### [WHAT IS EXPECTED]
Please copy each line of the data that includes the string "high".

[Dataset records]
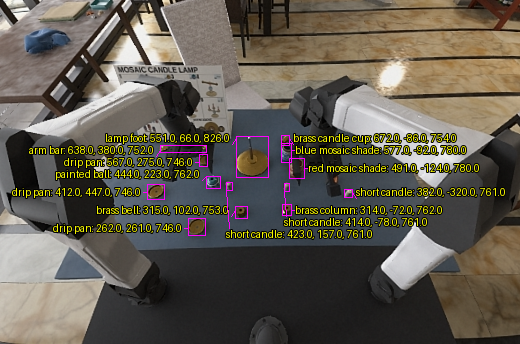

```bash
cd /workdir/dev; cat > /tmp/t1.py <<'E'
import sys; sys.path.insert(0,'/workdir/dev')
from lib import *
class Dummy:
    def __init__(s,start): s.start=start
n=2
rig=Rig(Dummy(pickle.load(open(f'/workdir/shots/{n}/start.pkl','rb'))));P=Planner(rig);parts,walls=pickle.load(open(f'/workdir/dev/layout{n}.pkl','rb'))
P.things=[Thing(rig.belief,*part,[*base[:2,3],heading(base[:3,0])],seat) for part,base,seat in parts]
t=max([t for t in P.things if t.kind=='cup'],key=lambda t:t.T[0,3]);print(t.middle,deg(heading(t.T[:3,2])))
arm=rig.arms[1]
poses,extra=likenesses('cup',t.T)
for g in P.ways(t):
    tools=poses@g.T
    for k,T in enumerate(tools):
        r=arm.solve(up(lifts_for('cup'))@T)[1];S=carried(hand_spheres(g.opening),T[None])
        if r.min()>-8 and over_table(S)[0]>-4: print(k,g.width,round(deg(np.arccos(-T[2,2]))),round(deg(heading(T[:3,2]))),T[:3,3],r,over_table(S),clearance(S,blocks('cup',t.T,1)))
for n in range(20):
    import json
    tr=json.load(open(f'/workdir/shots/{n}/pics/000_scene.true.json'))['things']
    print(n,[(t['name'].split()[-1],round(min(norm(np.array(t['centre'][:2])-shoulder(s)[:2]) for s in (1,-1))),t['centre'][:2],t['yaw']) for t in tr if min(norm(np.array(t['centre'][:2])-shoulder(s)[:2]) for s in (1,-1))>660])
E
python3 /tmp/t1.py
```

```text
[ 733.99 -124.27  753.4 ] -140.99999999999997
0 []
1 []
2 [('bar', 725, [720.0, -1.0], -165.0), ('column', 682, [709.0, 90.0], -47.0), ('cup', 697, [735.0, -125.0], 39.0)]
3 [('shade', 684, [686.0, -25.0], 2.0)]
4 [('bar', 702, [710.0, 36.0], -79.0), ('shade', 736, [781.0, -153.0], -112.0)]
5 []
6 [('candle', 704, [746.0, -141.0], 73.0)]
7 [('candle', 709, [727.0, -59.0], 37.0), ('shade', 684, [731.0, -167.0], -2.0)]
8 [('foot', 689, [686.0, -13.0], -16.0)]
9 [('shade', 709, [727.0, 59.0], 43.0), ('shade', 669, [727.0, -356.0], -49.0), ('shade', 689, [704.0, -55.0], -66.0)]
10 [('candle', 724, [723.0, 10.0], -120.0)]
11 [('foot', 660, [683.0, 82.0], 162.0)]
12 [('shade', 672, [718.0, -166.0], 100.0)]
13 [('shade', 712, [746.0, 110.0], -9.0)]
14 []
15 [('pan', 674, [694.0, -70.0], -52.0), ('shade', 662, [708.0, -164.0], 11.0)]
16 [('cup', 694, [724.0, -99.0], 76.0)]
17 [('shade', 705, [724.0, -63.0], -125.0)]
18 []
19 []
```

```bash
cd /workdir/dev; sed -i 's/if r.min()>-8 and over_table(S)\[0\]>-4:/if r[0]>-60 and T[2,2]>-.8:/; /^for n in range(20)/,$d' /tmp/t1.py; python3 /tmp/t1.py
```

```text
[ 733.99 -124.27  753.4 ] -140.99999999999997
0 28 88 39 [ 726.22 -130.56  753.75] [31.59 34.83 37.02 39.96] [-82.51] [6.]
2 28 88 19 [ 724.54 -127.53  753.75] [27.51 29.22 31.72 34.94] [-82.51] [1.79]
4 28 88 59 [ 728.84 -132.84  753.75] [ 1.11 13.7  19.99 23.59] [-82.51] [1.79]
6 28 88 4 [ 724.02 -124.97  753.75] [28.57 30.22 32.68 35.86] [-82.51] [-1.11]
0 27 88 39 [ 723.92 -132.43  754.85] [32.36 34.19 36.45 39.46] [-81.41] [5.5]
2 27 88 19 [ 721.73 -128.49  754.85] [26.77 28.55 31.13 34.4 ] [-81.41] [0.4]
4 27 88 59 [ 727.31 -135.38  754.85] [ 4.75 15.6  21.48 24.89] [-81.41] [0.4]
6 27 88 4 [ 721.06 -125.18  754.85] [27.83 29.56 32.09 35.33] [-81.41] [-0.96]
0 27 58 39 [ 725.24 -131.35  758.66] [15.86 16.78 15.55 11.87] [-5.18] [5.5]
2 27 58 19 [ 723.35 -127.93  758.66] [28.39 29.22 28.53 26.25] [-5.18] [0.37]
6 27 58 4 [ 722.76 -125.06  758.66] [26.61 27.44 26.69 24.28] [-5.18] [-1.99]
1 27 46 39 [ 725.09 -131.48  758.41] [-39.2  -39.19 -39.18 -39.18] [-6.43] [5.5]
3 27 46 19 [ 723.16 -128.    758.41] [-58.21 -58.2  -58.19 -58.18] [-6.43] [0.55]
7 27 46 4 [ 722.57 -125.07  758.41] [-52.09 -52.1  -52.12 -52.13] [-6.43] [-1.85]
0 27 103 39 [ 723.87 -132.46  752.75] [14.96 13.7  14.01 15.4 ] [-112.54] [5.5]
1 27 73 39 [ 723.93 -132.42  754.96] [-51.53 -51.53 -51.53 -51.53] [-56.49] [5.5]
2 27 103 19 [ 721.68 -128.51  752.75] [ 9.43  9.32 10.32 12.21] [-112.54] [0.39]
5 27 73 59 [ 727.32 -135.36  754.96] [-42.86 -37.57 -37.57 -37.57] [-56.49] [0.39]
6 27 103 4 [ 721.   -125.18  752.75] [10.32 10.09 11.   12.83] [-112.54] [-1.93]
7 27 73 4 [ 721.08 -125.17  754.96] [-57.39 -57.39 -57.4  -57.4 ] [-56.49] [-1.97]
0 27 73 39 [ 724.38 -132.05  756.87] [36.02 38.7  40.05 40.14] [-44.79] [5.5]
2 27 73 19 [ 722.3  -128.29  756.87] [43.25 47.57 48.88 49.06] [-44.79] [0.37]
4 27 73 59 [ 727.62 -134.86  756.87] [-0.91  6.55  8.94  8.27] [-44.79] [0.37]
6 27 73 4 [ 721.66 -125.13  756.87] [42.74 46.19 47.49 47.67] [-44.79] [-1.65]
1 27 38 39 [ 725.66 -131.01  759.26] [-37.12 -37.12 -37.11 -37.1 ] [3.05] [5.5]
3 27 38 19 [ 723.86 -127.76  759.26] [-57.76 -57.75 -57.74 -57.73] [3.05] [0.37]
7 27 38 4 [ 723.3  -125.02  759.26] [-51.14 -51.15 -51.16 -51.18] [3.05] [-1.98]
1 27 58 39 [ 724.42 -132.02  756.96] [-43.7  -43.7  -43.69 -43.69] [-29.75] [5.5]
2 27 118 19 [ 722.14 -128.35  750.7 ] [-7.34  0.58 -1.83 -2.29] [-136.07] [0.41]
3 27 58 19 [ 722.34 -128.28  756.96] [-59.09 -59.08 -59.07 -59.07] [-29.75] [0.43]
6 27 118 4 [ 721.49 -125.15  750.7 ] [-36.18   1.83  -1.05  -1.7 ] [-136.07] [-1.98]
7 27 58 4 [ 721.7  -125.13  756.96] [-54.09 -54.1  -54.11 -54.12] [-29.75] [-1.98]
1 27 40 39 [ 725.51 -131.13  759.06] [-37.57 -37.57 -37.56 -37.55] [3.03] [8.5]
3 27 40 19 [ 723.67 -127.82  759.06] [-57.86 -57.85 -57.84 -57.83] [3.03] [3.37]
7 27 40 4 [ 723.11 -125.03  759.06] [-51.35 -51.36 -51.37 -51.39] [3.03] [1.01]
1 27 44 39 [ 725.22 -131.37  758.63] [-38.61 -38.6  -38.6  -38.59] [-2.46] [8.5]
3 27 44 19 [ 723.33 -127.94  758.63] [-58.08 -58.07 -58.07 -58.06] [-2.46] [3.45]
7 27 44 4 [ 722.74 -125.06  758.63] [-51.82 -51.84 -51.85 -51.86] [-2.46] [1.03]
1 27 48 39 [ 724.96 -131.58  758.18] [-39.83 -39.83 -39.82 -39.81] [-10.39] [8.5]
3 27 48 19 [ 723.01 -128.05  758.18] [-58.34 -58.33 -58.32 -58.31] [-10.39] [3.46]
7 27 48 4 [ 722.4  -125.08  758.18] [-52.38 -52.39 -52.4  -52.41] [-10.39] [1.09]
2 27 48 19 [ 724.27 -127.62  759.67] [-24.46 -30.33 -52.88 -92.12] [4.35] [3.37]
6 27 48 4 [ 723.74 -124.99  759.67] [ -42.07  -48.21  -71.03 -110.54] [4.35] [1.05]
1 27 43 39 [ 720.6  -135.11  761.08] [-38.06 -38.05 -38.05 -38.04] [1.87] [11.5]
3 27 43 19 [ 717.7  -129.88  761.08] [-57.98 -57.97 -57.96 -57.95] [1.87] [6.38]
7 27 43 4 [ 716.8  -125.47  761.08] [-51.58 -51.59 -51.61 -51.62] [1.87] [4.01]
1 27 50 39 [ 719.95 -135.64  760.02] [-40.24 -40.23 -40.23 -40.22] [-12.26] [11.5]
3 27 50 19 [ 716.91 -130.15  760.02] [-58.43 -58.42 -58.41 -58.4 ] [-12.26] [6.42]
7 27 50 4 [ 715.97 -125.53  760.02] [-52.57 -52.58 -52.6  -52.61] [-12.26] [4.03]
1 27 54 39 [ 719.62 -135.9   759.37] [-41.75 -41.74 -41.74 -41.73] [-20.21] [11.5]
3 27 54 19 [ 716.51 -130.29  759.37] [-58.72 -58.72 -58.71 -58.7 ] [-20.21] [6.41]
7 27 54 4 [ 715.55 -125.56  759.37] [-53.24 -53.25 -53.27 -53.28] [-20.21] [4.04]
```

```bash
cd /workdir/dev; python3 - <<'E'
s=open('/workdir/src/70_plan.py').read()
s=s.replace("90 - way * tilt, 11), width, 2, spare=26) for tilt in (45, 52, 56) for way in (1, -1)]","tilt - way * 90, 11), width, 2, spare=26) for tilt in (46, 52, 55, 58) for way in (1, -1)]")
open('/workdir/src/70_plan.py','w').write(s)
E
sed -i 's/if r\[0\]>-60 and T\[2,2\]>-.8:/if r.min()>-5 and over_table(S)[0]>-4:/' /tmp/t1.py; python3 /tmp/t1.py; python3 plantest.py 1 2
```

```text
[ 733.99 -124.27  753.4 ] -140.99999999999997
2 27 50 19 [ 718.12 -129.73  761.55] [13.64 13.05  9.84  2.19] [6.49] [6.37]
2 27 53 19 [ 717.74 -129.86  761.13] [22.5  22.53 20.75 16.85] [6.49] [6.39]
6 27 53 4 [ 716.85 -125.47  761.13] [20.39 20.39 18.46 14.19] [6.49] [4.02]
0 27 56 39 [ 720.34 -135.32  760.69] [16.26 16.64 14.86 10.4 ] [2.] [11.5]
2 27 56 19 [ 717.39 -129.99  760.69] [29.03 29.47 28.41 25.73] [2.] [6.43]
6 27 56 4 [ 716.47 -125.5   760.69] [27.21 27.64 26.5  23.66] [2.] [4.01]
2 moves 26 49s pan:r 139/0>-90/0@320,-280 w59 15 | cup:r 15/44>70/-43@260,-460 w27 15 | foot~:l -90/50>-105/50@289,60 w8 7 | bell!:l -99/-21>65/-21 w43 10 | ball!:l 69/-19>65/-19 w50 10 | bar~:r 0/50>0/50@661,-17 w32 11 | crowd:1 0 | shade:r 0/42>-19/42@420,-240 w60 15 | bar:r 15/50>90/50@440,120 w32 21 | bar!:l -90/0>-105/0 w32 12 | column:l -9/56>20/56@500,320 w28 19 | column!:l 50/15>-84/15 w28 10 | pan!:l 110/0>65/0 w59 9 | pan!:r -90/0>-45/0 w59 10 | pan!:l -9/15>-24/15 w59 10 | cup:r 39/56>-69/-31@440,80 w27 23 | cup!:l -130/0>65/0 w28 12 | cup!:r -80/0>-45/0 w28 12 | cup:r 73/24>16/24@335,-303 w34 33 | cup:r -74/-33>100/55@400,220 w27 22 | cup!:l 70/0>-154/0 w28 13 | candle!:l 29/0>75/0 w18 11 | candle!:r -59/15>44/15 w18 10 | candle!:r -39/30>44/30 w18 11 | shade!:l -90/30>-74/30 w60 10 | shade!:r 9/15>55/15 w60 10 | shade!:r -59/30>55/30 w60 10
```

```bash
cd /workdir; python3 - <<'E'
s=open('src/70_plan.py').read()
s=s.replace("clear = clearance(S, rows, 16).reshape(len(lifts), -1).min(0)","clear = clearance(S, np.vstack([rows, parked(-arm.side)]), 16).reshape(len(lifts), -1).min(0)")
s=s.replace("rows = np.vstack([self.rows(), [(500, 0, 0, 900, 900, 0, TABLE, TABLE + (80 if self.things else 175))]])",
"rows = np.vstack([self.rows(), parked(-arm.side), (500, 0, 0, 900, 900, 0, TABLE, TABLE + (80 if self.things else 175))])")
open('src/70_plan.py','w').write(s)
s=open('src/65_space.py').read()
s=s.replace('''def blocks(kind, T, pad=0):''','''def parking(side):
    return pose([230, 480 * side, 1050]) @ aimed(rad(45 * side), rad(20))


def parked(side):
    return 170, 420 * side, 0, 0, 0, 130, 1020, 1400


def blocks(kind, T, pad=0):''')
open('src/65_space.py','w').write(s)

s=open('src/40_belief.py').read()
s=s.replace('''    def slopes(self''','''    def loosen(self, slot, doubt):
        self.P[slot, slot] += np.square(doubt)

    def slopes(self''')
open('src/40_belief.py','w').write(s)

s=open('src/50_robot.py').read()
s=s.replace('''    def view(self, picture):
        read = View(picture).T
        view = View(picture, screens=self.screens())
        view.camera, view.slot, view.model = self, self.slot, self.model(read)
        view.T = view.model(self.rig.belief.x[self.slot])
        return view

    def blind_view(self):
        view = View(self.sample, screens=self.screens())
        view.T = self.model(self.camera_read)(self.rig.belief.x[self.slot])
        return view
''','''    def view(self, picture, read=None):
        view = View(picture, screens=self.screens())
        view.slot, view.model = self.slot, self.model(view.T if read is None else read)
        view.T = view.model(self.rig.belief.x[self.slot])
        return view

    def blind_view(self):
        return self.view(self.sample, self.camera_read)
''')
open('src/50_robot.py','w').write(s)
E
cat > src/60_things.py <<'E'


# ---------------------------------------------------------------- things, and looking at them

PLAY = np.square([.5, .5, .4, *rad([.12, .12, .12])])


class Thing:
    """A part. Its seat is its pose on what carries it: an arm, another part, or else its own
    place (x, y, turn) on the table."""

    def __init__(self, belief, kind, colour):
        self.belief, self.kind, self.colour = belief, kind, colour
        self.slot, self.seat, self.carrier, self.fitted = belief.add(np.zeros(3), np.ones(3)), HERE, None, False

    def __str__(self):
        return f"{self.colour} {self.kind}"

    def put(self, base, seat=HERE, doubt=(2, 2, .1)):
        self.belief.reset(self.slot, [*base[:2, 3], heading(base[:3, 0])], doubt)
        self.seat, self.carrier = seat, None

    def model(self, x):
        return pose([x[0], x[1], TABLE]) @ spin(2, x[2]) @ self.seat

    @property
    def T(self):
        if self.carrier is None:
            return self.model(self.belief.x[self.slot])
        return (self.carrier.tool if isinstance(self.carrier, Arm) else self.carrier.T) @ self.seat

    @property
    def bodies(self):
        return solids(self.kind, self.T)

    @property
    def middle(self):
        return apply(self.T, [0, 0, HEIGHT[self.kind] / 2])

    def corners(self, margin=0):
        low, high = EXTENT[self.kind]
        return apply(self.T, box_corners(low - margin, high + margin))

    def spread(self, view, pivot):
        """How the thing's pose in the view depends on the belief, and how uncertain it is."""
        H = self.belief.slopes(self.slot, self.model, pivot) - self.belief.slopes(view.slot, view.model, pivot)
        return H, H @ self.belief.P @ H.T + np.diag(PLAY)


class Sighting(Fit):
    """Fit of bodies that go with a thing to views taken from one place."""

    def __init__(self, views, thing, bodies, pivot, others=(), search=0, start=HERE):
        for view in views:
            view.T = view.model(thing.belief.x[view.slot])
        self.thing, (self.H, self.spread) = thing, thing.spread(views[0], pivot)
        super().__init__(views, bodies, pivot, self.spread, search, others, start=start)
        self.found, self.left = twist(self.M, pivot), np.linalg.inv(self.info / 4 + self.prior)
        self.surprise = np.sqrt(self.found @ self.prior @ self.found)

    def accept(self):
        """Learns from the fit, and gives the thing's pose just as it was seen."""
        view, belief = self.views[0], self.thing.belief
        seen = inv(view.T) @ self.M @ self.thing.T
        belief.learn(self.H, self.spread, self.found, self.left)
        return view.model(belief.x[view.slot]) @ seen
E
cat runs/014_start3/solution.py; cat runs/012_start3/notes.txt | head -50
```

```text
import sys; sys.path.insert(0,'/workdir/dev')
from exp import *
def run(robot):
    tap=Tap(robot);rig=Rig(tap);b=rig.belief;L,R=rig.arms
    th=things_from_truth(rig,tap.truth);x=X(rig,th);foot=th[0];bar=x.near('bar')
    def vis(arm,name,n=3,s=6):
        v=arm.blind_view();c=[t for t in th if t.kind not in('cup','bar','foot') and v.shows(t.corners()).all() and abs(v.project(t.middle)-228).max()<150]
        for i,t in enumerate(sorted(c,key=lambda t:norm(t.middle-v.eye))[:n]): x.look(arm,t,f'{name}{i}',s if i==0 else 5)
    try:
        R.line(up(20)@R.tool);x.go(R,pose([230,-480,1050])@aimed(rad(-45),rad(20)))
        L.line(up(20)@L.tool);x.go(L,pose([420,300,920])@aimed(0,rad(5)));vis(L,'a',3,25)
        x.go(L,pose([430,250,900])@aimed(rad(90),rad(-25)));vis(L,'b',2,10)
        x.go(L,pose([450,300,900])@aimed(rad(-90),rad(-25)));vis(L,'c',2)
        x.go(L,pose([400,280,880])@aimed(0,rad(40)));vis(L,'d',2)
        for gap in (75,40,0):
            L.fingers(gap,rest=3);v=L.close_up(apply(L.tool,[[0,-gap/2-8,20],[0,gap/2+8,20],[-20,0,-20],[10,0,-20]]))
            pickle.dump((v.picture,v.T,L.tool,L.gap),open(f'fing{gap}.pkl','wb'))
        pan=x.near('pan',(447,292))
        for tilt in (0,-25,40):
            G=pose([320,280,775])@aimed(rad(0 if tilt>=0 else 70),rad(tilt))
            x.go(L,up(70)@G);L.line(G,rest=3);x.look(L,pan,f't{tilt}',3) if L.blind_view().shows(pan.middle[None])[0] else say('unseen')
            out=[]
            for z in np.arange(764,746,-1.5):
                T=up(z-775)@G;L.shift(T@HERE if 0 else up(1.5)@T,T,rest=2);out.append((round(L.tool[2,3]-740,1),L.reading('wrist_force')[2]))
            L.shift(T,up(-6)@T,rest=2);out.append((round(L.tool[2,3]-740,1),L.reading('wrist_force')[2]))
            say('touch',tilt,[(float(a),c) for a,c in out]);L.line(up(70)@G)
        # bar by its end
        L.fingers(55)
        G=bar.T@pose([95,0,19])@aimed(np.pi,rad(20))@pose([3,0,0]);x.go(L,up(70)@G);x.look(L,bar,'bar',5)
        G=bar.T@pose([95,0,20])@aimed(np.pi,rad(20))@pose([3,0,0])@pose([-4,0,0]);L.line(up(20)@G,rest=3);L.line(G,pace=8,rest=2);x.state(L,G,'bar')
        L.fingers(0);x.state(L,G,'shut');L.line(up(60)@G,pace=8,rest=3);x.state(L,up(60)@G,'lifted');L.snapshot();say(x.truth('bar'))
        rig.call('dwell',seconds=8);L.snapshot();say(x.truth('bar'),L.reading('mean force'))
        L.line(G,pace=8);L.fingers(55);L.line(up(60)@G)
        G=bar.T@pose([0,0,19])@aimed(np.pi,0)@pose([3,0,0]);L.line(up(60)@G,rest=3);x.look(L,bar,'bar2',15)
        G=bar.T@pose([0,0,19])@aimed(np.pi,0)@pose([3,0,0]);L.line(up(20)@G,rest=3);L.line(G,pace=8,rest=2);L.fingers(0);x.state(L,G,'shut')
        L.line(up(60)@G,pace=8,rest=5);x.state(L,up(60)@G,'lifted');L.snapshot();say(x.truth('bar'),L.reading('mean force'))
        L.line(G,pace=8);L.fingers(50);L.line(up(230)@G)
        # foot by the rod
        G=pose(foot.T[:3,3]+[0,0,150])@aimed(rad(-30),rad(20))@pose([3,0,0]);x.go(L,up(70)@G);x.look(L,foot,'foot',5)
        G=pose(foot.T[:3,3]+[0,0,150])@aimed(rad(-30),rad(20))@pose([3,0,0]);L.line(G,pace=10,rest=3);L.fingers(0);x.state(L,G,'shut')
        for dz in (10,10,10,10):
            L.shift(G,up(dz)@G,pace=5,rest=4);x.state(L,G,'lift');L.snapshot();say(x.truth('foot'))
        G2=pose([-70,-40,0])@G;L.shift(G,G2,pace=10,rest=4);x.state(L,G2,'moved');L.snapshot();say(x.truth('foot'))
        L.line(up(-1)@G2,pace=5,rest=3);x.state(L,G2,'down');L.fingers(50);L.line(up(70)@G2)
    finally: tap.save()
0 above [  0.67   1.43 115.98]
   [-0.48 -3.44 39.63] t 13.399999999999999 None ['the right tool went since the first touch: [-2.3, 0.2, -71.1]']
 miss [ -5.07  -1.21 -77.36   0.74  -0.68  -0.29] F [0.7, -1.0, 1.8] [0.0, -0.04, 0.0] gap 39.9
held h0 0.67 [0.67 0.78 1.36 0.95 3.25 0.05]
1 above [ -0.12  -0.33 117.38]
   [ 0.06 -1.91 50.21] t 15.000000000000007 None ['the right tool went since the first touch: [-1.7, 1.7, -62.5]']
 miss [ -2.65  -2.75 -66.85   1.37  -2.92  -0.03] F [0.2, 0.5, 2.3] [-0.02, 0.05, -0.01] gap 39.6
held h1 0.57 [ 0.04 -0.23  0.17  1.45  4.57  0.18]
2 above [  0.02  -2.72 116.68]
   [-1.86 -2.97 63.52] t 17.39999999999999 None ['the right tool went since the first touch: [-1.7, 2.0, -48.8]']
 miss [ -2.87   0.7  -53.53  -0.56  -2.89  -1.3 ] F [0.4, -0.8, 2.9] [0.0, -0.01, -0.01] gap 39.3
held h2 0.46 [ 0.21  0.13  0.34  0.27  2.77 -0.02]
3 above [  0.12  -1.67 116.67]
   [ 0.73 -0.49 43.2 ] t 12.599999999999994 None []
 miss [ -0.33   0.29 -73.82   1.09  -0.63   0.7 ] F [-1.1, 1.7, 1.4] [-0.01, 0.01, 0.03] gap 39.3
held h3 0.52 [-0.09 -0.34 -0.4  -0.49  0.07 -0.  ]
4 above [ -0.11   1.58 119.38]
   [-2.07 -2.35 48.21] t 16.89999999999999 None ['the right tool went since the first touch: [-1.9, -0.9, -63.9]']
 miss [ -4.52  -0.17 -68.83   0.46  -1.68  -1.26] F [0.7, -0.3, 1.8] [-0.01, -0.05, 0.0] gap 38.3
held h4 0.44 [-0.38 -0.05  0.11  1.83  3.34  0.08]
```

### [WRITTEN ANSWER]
        low, high = EXTENT[self.kind]
        return apply(self.T, box_corners(low - margin, high + margin))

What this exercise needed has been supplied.